Open Network for Digital Commerce - another Indian digital public good in the making
Apr 06, 2023
New Delhi [India], April 6 : India has developed some of the finest digital public goods infrastructure which could change lives the world over, and next in line could be its Open Network for Digital Commerce which currently is in its nascent stage of adoption.
India has taken the path of building public digital infrastructure for serving citizens and UPI, and Jan Dhan, Aadhar and CoWin are some of the examples.
Open Network for Digital Commerce (ONDC) is aimed at promoting open source networks for all to exchange goods and services on the internet, and most importantly it is independent of any specific platform.
Incorporated on December 31, 2021, ONDC goes beyond the current platform-centric digital commerce model where the buyer and seller have to use the same platform or application to be digitally visible and do a business transaction.
"We are enabling unbundling of building blocks in e-commerce (space) and make a protocol that will help them talk to each other seamlessly so that there is an end experience by buyers or sellers," Thampy Koshy, ONDC's MD and CEO told reporters on Thursday.
Sharing information about the onboarding of merchants' participation on the platform, Koshy said it rose from just 800-odd in December 2022 to about 40,000-50,000 at present. A majority of them have joined in the past few weeks.
Currently, grocery and food items merchants are mostly part of it, but beauty, fashion, personal care products, and electronics, among others, are joining in and going live on the platform.
He likened ONDC's adoption with the initial days of UPI, and noted that in the coming times, the onboarding on the ONDC platform will jump.
Launched in 2016, UPI has brought a revolution in the payment ecosystem. UPI, an instant payment system developed by the National Payments Corporation of India (NPCI), powers multiple bank accounts into a single mobile application, merging several banking features for seamless fund transfer.
Official data provided by the government showed the number of digital transactions in India increased from 2,071 crore in the financial year 2017-18 to 8,840 crore transactions in 2021-22. In 2022-23 till December, the numbers were 9,192 crore.
Joint Secretary at the Department for Promotion of Industry and Internal Trade (DPIIT), Sanjiv, has said ONDC is here as a public good and not with the intention of making money out of it.

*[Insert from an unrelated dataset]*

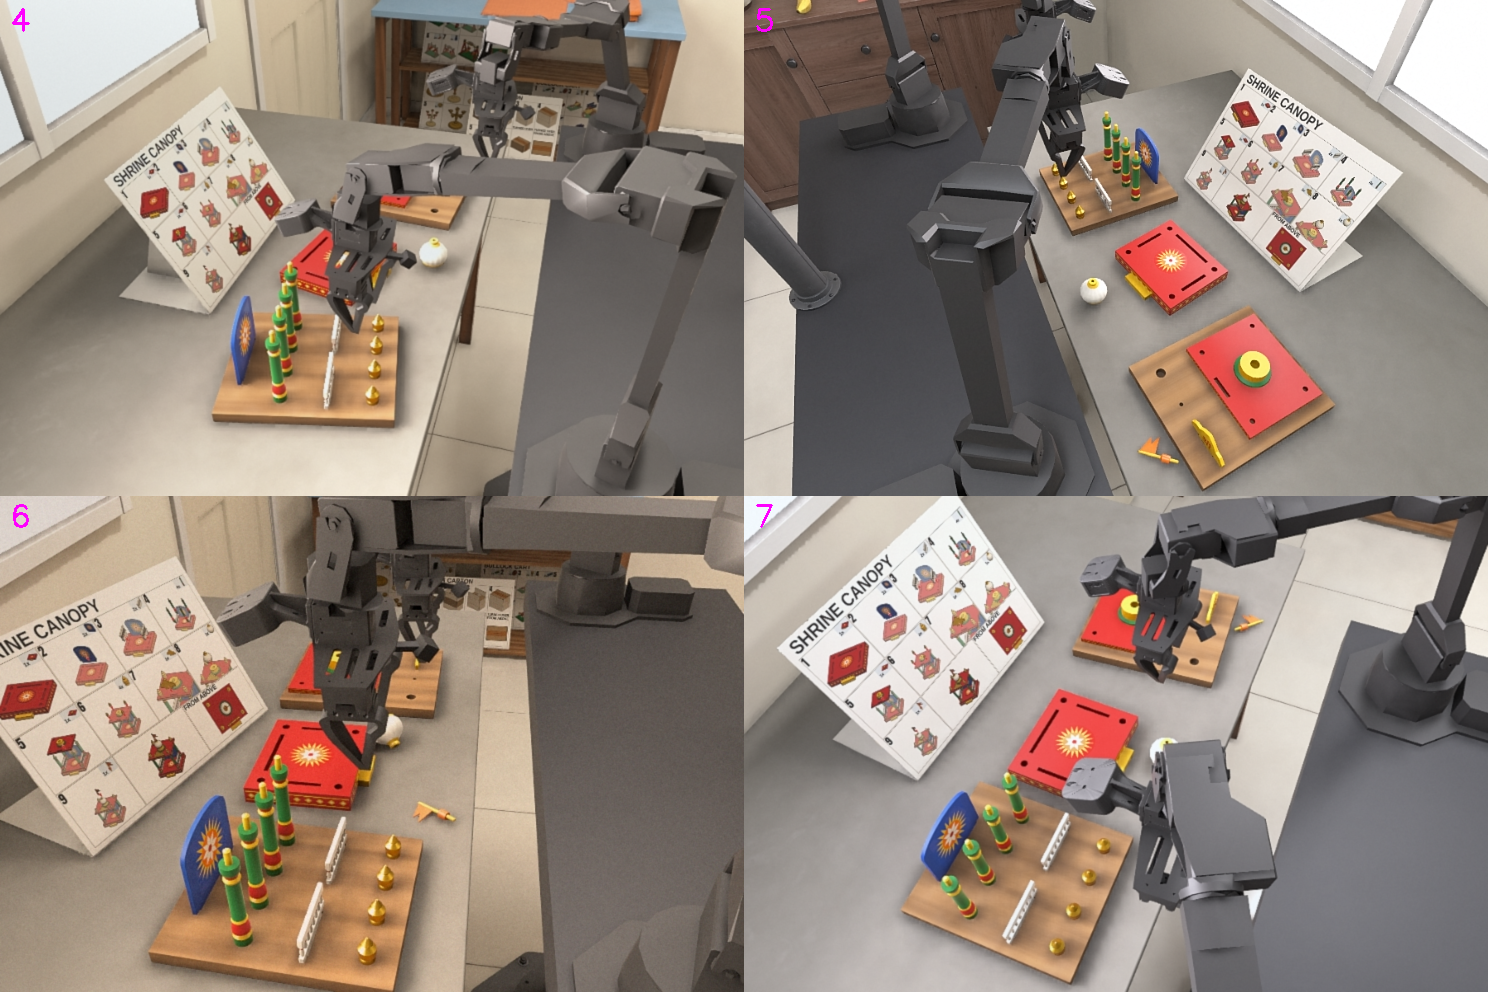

"We are not here for making money. The basic difference between other platforms and ONDC is that the latter is a public good, and not to make money," Sanjiv told reporters, asserting that it will gradually develop its own self-sustaining model.
"We will be having buyers and merchants and sellers in each of the pincodes of India, meaning every inch of India will be covered by participants of ONDC. This is our dream and we will achieve it very soon," Sanjiv added.
Sanjiv again reiterated ONDC is not here to compete with anybody, but the narrative is that every Indian (irrespective of buyer, seller, or merchant), just like the UPI, should have ease of doing business and the platform will just provide all kinds of support that are needed.
"Our core focus is to digitise the undigitised and semi-digitised. Thanks to UPI our country has already moved far ahead in the digital path," Sanjiv said.